A simple reverb library written using the basic principle that reverb's just a ton of slightly different delays!
- Reverberator() - Initializes a Reverberator object. The keywords preset, reflections, size, length, dry, wet and predelay can all be specified as arguments!
- set_preset(preset, sample_rate) - Sets the preset. The sample rate is required to achieve a consistent predelay. The list of available presets is:
- small_room, medium_room, large_room, small_hall, medium_hall, large_hall, church, arena, dampened
- get_crunched_wave(wave_file) - Converts the wave to an "object" that can be used by Reverberator (supports 8-bit, 16-bit and 24-bit). The "object" will be referred to as a sound for convenience, and is actually a dict consisting of:
- "bytes" - The converted bytes from -32768 to 32767, regardless of bit depth
- "sample_rate" - you work it out
- get_processed_bytes(sound) - Supplied a sound, this will return one in the same format, but processed through the specified reverb! clip and normalize can be specified as optional arguments.

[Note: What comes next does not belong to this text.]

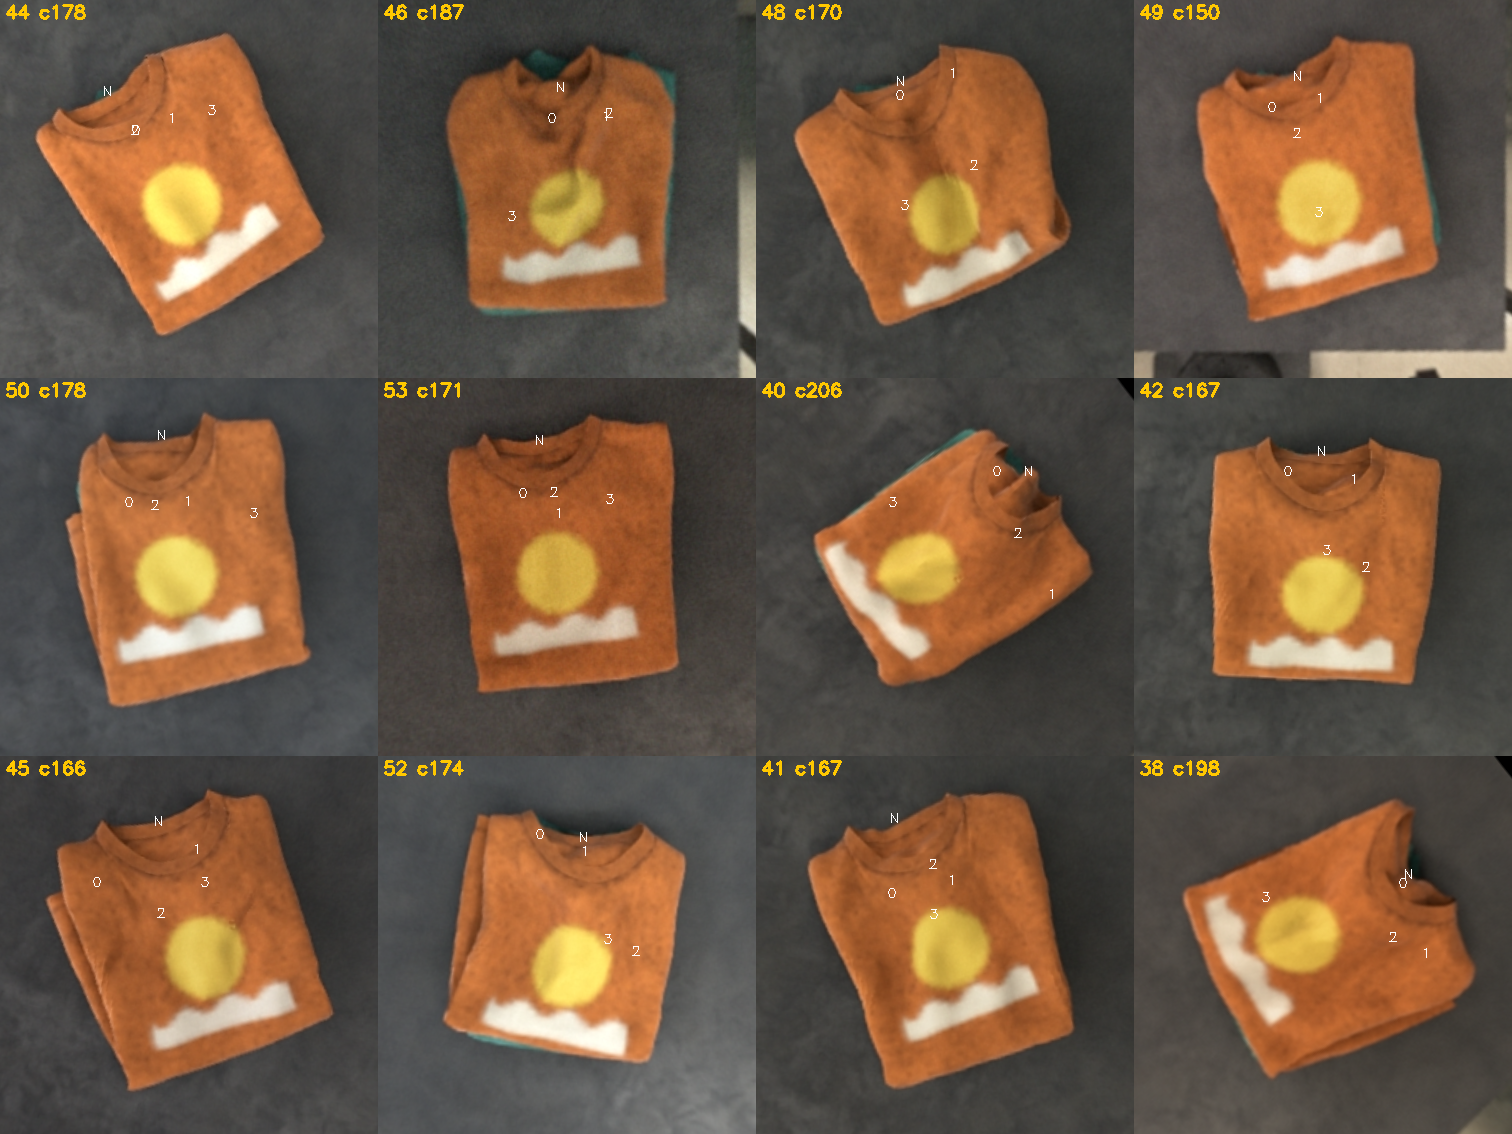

- save(sound, filename) - This will save the specified sound (ssss) to a wave file.
import reverberator
import wave
reverb = reverberator.Reverberator()
wave_crunched = reverb.get_crunched_wave("input.wav")
reverb.set_preset("small_room", wave_crunched["sample_rate"])
wave_processed = reverb.get_processed_bytes(wave_crunched, normalize=True)
reverb.save(wave_processed, "output.wav")
I planned to get real-time reverb working (the whole reason I made it into a library), but unfortunately it's extremely slow and basically unusable for that purpose. I'd love to figure it out one day!